The most common rhodiola rosea side effects include:
- Mild Jitters or Shakes
- Vivid Dreams
Essentially, these are the same common side effects often observed in any mild stimulant. For most people to perceive these rhodiola side effects, the rhodiola extract would need to be taken in higher-than-average doses or combined with another stimulant, such as caffeine.
However, some people are more sensitive to it than others, so it is always a good idea to start with small dose and slowly increase your dosage to the recommended dose.
If taken in high doses or especially if taken with another stimulant, the most disturbing rhodiola rosea side effect could be:
- Heart palpitations
- Panicked Feeling (not quite a panic attack)
- Rapid Heart Beat
I’ve also heard anecdotal evidence that these side effects of rhodiola rosea can cause the “shakes” if you first spike your blood sugar by eating sweets on an empty stomach, then take an R. rosea supplement. This is avoidable: It isn’t a good idea to take rhodiola rosea when you have low blood sugar and can’t eat soon.
If you have hypoglycemia or diabetes and you want to try rhodiola rosea, I recommend you start with a very small dose to see how you feel, and make sure you plan on eating a healthy snack or meal no more than 30 to 45 minutes after you take it.
Taking rhodiola for depression is not uncommon, but one area where researchers urge caution is in clinical cases of any bipolar spectrum disorders. This includes Bipolar Disorder and Manic Depression. In these cases I suggest you avoid Rhodiola Rosea unless explicitly prescribed by a medial professional treating you.

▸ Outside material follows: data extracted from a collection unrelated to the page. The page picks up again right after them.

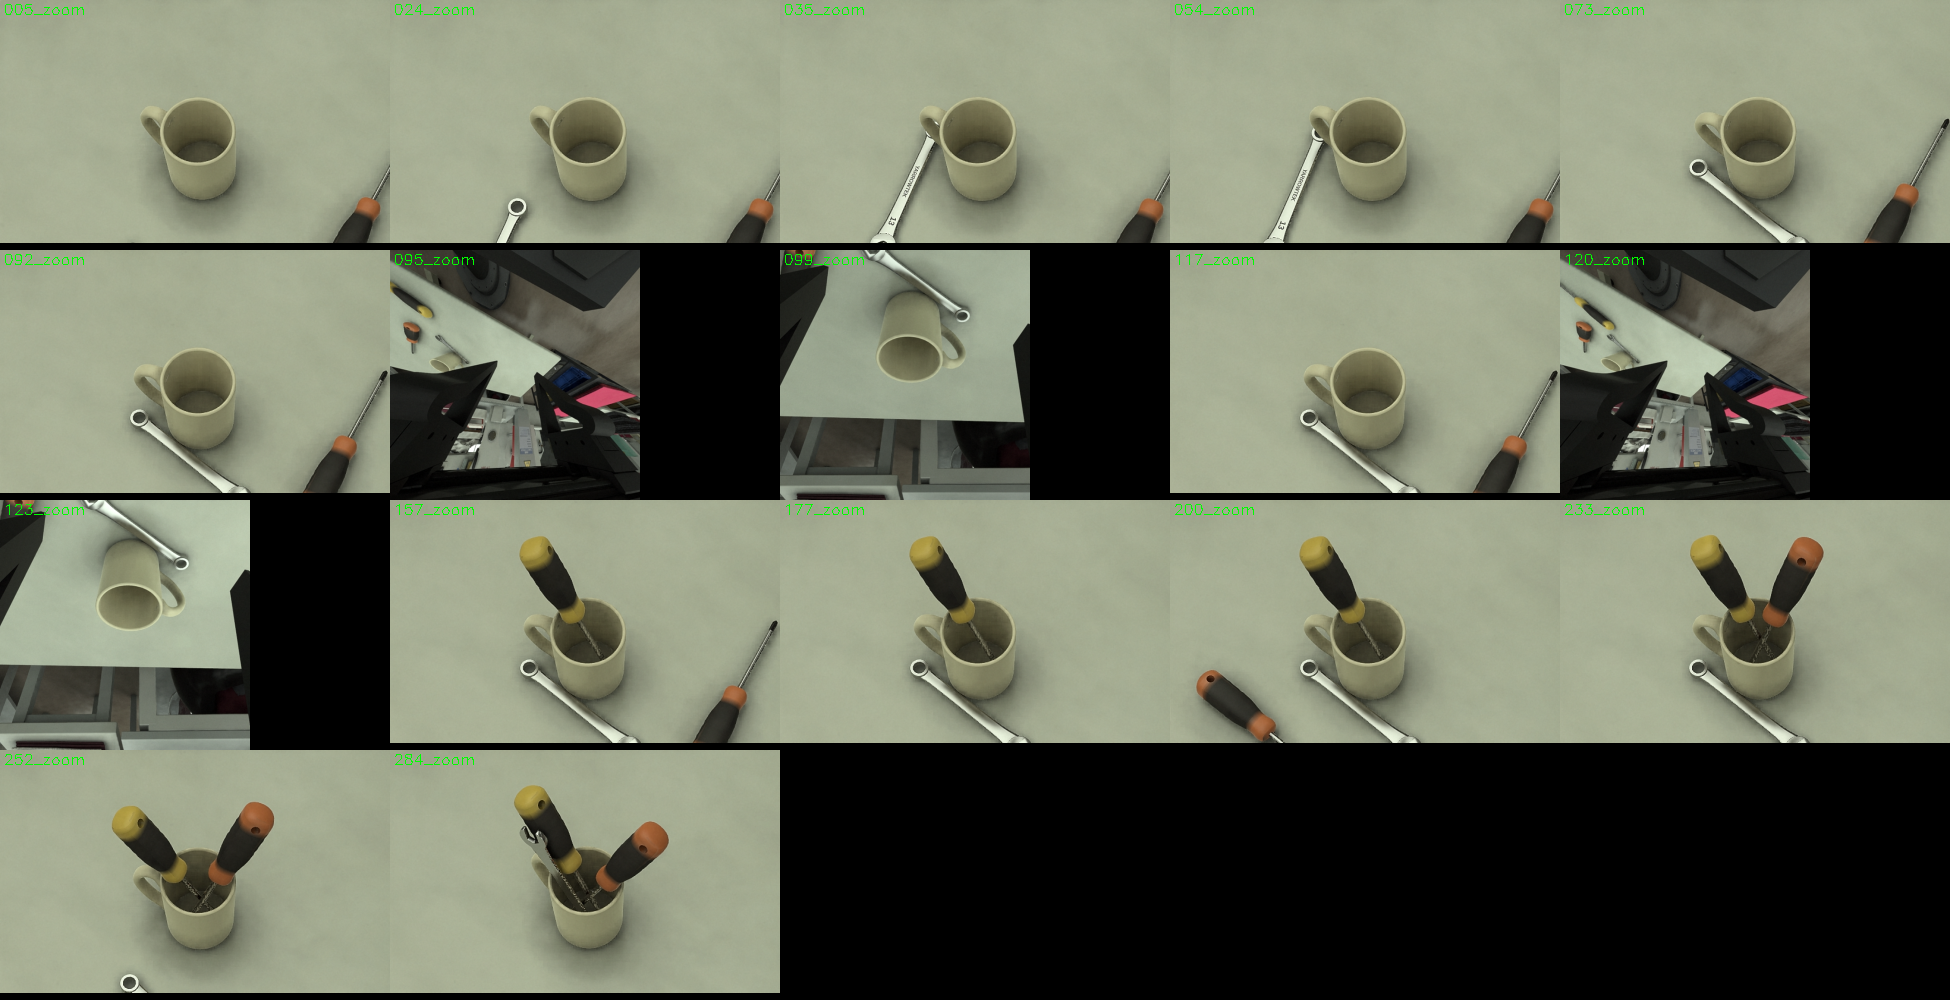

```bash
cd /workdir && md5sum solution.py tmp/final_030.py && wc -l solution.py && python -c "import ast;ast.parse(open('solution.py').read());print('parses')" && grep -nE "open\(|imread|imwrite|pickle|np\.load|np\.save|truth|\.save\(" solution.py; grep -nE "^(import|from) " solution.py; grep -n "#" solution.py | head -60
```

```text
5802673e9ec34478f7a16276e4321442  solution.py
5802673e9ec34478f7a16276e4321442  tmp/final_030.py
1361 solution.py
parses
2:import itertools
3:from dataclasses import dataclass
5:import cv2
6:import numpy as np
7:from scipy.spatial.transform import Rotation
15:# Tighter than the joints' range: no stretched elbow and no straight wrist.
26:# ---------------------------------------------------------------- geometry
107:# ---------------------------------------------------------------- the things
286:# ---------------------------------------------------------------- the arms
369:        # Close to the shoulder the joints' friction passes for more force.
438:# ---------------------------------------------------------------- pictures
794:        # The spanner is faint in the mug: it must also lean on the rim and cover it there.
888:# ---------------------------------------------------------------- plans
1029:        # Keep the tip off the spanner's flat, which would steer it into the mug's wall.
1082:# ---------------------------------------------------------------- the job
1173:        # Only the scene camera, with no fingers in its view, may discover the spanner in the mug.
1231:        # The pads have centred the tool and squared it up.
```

In general, if you are prone to agitation, the jitters or excitability, be careful as rhodiola rosea may only exacerbate these qualities.
As I stated on the Rhodiola Dangers page, most of these symptoms of rhodiola side effects can be avoided by starting rhodiola in smaller doses than recommended, then working your way to the higher doses suggested on any specific rhodiola supplement label.
Do not exceed the higher end of the suggested dose, and do not combine rhodiola with other stimulants (like caffeine) until you are confident your body accepts rhodiola well and you’ve been taking it for some time.
Because of its restlessness and insomnia side effects, I suggest that you avoid taking rhodiola rosea in the later afternoon or evening and definitely not before bed. Side effects of rhodiola can impact your ability to obtain quality, restful sleep when it is taken later in the day.
There are a few additional ways to avoid most rhodiola rosea side effects.
As mentioned earlier, it is technically possible that rhodiola rosea’s ability to increase the activity of certain brain chemicals could lead to a depletion of those brain chemicals. Thus adding safe, healthy foods that help boost those brain chemicals can compensate for that depletion.
The precursor to serotonin is tryptophan, and bananas are an excellent source of this amino acid. The precursor to dopamine is tyrosine, which can be found in cheese, milk and dark legumes like black beans.
So if you have recently started taking rhodiola rosea or if you have increased your dosage, adding these to your diet can help you avoid some of the negative consequences of the increased brain chemical metabolism created by taking R. rosea.
I hope this detailed guide to rhodiola side-effects, why they occur and how you can avoid them helps you feel more confident and informed in your rhodiola rosea usage.